This is most visible in the Board papers on new Directions issued to NHS England by the Secretary of State for Health and Social Care. These Directions require NHS England to collect and analyse information from relevant health and care bodies about services commissioned by integrated care boards, where direct commissioning functions have been delegated to ICBs.  

The immediate scope includes new data collections for community pharmacy clinical services and dental and orthodontic activity. But the wider signal is more significant than these two datasets alone. NHS England is pairing local responsibility with stronger national information flows, benchmarking, pathway analysis and assurance.  

The core signal is clear: as more responsibility is delegated locally, the NHS accountability model is becoming more data-led, more transparent and more focused on whether commissioned services are safe, effective, value-led and reducing inequalities. 

System Incentive Lens

The system pressure behind this direction is the need to give ICBs greater responsibility for local population health while preserving national assurance over safety, effectiveness, value for money and health inequalities. The financial and operational constraint is that the NHS must improve access, productivity and quality while local systems remain under significant pressure.  

The behavioural incentive is to ensure that delegated commissioning does not become fragmented or opaque. Better data is intended to support benchmarking, identify variation, target inefficiencies and improve understanding of patient pathways. The operational trade-off is that stronger data collection can improve assurance, but only if data quality, information governance and frontline reporting burden are managed carefully. 

Delegation is being paired with retained accountability

The Delegation of NHS England Direct Commissioning Functions Evaluation and Monitoring of Services Directions 2026 are important because they clarify the relationship between local commissioning responsibility and national accountability. 

The Board paper states that NHS England is responsible for making sure that health services commissioned by ICBs are safe, effective, delivering value for money and reducing health inequalities. It also states that NHS England retains overall accountability for the discharge of delegated functions and requires the necessary assurances from ICBs that functions are being discharged safely and effectively.  

This is the central governance signal. Delegation does not mean the centre steps away. Instead, it means local systems carry more responsibility while NHS England strengthens the information infrastructure needed to monitor, evaluate and assure delivery. 

The Directions require NHS England to collect and analyse information relating to delegated functions so it can monitor national and local service performance, understand whether services are achieving desired aims and patient benefits, understand the impact on the wider NHS, assess patient pathways and outcomes, inform priority setting, support population health management, enable benchmarking and target inefficiencies.  
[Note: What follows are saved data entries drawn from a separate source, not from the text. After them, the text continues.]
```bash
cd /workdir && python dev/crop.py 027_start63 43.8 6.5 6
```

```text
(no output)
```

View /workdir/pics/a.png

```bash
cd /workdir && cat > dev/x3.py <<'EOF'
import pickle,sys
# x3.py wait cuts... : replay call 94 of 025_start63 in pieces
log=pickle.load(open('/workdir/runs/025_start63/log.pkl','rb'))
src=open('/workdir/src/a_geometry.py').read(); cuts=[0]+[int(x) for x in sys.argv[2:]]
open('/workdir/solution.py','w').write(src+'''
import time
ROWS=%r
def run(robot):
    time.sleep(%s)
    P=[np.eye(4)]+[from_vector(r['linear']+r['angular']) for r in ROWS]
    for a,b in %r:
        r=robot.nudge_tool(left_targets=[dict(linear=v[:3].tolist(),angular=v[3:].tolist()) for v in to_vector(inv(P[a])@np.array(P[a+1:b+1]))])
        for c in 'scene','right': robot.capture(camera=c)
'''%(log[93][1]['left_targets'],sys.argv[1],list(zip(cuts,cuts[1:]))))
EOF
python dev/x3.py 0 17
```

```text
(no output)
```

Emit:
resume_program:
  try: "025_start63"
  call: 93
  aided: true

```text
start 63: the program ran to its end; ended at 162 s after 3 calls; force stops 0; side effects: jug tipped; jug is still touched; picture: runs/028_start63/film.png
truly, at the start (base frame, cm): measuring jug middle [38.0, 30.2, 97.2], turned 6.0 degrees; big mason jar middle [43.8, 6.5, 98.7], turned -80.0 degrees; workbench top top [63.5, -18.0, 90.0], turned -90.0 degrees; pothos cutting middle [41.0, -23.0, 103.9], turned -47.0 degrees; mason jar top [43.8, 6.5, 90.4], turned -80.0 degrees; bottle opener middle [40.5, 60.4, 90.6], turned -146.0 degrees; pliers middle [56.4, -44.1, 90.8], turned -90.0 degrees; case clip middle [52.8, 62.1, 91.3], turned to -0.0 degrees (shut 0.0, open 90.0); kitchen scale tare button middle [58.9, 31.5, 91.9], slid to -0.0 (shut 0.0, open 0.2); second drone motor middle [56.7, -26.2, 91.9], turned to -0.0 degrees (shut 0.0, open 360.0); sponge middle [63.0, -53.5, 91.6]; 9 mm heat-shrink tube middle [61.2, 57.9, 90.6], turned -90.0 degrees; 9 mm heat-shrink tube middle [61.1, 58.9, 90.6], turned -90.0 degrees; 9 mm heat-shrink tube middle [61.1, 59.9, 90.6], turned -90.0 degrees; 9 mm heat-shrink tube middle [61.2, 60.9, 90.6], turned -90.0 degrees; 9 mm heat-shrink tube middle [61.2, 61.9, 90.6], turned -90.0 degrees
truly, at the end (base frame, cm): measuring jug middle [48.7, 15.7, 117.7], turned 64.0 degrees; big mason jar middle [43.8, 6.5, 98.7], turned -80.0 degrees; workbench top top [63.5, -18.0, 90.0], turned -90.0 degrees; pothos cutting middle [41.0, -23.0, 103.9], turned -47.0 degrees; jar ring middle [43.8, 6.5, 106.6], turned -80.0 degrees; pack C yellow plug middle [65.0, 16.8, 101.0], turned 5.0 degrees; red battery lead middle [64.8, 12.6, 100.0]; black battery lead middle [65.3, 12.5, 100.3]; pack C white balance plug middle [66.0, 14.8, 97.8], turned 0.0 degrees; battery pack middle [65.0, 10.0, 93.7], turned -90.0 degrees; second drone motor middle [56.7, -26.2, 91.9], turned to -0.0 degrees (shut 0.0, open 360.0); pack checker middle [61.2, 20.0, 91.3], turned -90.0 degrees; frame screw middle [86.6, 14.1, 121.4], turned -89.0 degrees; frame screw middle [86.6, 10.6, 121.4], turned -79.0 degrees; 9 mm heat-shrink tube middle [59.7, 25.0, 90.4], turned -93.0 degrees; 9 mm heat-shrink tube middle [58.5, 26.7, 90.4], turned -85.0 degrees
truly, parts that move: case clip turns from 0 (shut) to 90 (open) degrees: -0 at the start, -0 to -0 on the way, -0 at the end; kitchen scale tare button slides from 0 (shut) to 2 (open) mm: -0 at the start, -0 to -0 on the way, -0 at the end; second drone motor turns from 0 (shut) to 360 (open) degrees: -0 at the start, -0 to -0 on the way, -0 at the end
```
For ICBs, this changes the practical meaning of delegated responsibility. It is not only about holding functions locally. It is about being able to evidence how those functions are being discharged, what outcomes they support, how they affect wider system flow and where improvement is required. 

For providers and commissioned services, the message is equally clear: activity, quality, safety, value and outcome data will matter more as part of local and national assurance. 

Community pharmacy and dental data are the first signals

The Directions operate as framework Directions. This means they establish a broad purpose for data collection and analysis, with separate requirements specifications to be put in place over time for different data collections. The initial two requirements specifications relate to community pharmacy clinical services and dental and orthodontic activity.  

The Community Pharmacy Clinical Services Dataset relates to services such as Pharmacy First and the Blood Pressure Check Service. NHS England will collect and analyse data about the care given when patients access community pharmacy services, including the nature of consultations, reasons for visits, medicines prescribed and referrals to other NHS services such as the patient’s GP, NHS 111 or accident and emergency.  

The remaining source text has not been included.